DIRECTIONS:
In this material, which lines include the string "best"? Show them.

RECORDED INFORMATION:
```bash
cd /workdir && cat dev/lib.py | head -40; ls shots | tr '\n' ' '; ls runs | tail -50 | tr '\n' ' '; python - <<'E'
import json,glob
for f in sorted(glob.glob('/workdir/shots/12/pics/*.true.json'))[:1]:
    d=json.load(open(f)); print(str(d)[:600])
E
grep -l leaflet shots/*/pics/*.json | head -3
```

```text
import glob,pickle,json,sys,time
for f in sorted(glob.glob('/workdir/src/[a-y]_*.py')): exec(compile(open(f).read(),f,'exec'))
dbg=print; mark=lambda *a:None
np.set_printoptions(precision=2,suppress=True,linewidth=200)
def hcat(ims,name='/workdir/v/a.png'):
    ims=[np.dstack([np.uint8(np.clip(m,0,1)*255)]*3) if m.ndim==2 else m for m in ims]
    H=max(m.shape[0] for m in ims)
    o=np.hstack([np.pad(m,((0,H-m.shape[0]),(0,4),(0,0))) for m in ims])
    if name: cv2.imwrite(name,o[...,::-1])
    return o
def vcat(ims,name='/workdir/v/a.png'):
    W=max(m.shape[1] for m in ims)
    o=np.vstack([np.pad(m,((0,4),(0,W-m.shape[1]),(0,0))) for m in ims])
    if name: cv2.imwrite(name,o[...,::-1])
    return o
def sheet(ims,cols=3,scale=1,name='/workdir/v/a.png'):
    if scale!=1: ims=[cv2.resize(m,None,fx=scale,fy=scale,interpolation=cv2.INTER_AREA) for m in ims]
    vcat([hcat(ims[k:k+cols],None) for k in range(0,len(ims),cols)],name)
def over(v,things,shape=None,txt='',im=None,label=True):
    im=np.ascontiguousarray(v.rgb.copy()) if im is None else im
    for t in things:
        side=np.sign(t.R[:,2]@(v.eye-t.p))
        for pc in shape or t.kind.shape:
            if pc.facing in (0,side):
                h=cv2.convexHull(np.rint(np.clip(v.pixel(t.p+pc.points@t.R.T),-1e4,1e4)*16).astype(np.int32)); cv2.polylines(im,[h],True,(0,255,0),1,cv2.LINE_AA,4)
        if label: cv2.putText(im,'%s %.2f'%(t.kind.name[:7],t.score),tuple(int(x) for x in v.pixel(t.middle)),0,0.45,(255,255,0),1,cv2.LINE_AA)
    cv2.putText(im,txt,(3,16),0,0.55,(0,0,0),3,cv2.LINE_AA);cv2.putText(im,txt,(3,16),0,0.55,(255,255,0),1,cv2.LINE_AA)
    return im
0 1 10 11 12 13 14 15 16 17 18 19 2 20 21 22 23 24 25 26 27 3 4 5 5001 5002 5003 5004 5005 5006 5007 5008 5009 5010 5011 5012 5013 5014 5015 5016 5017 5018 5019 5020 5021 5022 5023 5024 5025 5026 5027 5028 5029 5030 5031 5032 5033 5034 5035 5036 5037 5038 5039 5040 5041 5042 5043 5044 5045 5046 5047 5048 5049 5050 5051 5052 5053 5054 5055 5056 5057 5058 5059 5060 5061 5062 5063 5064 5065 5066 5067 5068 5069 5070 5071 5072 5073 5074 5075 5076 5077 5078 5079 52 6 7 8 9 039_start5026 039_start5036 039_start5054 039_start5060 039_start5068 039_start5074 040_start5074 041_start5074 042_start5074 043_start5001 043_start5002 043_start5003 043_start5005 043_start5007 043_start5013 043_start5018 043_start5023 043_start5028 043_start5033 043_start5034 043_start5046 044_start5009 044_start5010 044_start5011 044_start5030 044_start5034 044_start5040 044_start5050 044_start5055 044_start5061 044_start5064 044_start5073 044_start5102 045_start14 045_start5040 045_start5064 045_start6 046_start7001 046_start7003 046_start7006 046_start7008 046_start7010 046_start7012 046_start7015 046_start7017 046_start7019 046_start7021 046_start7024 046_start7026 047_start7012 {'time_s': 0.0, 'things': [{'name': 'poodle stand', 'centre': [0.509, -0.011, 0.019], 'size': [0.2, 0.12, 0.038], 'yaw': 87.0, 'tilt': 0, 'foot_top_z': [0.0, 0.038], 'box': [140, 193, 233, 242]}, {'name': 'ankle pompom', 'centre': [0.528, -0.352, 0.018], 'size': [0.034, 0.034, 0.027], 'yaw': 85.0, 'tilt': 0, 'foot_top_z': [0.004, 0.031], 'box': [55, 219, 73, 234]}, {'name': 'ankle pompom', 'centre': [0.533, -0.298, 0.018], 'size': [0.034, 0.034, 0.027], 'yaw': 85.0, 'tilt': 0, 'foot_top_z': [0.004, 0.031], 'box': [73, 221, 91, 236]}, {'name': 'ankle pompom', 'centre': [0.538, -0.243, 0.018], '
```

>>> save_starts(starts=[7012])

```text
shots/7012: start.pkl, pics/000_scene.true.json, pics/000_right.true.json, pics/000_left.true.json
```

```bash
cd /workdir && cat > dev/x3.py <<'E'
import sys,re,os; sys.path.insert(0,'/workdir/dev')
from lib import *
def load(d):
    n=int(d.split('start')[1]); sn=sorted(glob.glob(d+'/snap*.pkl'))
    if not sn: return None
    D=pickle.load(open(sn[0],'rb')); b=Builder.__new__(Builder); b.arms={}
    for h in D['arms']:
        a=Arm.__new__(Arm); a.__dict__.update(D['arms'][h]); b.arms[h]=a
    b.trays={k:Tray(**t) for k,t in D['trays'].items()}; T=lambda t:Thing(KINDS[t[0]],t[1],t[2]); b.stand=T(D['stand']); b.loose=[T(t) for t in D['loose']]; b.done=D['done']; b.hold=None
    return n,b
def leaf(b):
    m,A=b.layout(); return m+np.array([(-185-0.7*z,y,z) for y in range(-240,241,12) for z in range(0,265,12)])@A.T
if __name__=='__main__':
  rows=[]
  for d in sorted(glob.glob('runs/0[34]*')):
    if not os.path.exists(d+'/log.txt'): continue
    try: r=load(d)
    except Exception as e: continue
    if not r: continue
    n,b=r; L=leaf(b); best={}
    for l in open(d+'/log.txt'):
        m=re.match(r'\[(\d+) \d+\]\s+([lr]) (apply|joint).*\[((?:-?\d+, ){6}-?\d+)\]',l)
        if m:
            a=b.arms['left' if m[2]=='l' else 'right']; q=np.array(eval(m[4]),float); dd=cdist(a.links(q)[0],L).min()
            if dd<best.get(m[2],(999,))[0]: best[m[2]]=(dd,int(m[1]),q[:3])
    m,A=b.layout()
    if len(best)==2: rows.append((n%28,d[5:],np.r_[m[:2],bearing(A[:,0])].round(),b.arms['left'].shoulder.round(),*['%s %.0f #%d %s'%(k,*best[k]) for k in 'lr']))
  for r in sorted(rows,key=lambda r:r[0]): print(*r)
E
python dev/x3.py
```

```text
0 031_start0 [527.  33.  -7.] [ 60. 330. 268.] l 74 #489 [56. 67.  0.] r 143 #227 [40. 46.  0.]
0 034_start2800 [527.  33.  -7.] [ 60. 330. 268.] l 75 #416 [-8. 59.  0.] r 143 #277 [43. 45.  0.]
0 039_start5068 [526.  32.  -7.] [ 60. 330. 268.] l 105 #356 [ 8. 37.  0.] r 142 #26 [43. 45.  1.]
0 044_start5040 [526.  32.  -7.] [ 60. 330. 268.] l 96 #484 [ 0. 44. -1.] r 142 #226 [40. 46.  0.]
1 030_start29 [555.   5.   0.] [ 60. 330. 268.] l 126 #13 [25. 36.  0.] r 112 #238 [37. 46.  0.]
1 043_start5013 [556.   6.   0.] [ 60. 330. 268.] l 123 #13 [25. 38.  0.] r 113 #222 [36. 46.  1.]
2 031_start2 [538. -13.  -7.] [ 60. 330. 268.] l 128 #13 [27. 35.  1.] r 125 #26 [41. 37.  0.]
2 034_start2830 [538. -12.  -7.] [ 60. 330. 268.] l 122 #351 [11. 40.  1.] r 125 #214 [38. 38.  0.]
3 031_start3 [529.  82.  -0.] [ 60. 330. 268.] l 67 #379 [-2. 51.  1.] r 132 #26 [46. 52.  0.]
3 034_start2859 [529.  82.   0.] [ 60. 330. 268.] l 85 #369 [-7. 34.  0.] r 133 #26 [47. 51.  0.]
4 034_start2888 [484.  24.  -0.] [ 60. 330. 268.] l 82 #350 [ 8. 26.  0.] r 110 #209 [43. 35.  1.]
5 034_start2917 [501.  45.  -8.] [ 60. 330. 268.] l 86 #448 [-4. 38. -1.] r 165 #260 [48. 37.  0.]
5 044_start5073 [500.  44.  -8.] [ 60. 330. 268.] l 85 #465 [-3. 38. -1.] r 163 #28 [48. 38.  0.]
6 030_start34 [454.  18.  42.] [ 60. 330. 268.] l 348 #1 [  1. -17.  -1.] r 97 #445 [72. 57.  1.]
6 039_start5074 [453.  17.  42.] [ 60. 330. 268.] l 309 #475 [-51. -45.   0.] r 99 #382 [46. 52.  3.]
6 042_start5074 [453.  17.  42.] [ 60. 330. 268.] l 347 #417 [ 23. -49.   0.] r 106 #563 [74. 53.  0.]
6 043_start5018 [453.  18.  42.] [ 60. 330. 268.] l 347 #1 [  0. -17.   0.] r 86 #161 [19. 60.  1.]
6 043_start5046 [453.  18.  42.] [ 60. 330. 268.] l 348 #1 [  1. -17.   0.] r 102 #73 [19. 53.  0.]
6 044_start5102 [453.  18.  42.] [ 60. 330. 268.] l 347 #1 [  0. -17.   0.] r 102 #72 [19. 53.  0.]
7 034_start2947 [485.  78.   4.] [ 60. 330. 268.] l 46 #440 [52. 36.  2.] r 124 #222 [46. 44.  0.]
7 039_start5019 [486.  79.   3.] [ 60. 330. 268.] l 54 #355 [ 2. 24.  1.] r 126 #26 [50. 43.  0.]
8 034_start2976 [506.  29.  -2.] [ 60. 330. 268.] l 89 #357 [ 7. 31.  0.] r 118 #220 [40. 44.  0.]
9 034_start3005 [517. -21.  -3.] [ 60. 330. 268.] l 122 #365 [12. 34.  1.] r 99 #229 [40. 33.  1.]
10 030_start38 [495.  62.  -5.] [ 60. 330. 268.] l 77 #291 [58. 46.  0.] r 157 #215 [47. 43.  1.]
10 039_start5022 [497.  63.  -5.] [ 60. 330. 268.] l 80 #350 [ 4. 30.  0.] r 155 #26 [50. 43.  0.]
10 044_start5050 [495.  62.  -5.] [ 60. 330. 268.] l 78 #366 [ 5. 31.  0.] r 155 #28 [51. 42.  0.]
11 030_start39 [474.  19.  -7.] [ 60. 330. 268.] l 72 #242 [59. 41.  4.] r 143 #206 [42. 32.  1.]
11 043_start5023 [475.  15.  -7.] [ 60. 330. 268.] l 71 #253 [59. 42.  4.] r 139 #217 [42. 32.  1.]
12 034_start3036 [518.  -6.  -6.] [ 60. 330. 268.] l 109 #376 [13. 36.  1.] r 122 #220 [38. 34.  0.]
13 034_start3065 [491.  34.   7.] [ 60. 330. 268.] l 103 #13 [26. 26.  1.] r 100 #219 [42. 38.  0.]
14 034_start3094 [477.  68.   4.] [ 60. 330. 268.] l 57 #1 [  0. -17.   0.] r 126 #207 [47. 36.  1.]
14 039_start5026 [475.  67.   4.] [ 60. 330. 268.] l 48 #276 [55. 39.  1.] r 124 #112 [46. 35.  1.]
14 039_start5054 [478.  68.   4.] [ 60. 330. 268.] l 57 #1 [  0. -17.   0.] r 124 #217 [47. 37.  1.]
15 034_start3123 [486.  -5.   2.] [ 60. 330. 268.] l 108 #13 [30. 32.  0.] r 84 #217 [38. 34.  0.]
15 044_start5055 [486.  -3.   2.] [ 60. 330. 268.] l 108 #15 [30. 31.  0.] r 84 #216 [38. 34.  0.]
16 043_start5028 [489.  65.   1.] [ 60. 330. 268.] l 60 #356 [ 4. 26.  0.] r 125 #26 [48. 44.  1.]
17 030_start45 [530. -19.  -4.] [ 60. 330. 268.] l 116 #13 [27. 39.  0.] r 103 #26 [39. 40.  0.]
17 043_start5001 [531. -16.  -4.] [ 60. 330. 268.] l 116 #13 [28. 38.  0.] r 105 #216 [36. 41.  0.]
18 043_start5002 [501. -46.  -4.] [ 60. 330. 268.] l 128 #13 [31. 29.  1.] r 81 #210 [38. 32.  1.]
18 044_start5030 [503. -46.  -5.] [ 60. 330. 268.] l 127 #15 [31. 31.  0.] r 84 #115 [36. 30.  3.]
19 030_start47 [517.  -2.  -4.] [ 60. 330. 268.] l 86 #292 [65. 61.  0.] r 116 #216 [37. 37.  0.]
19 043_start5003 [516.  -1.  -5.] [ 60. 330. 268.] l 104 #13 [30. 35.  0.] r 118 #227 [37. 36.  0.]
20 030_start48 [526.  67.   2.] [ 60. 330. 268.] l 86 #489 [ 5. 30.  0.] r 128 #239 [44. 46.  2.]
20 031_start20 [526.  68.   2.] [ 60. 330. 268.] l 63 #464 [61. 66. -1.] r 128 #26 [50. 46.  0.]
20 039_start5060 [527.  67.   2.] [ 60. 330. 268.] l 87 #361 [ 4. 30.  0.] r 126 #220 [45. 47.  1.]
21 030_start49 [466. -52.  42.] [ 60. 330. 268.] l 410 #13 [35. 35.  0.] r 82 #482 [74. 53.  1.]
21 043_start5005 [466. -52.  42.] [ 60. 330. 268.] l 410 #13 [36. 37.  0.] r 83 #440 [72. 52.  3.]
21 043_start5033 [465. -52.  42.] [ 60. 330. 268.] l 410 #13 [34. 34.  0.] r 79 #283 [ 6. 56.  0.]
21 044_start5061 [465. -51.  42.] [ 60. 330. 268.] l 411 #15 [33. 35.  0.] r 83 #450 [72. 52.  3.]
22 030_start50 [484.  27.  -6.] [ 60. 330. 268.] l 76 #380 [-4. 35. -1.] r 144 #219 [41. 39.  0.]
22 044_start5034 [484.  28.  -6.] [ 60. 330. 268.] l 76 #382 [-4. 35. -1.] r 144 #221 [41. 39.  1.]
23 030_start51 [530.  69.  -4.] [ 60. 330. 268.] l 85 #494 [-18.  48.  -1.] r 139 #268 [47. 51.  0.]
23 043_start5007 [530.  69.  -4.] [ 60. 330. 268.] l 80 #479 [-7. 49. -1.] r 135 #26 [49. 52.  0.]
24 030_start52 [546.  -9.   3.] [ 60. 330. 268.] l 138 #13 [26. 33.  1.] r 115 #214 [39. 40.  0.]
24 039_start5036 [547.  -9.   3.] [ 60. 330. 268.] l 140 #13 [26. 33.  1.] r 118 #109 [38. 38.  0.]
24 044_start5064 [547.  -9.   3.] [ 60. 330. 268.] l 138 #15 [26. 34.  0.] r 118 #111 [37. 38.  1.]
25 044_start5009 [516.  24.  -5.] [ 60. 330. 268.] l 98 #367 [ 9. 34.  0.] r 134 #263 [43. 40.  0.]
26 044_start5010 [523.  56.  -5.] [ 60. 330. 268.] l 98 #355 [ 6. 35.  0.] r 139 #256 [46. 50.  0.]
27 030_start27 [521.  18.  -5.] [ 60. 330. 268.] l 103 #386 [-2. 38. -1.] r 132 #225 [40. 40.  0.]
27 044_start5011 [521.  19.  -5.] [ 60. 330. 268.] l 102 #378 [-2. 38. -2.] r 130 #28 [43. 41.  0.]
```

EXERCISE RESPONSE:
    n,b=r; L=leaf(b); best={}
            if dd<best.get(m[2],(999,))[0]: best[m[2]]=(dd,int(m[1]),q[:3])
    if len(best)==2: rows.append((n%28,d[5:],np.r_[m[:2],bearing(A[:,0])].round(),b.arms['left'].shoulder.round(),*['%s %.0f #%d %s'%(k,*best[k]) for k in 'lr']))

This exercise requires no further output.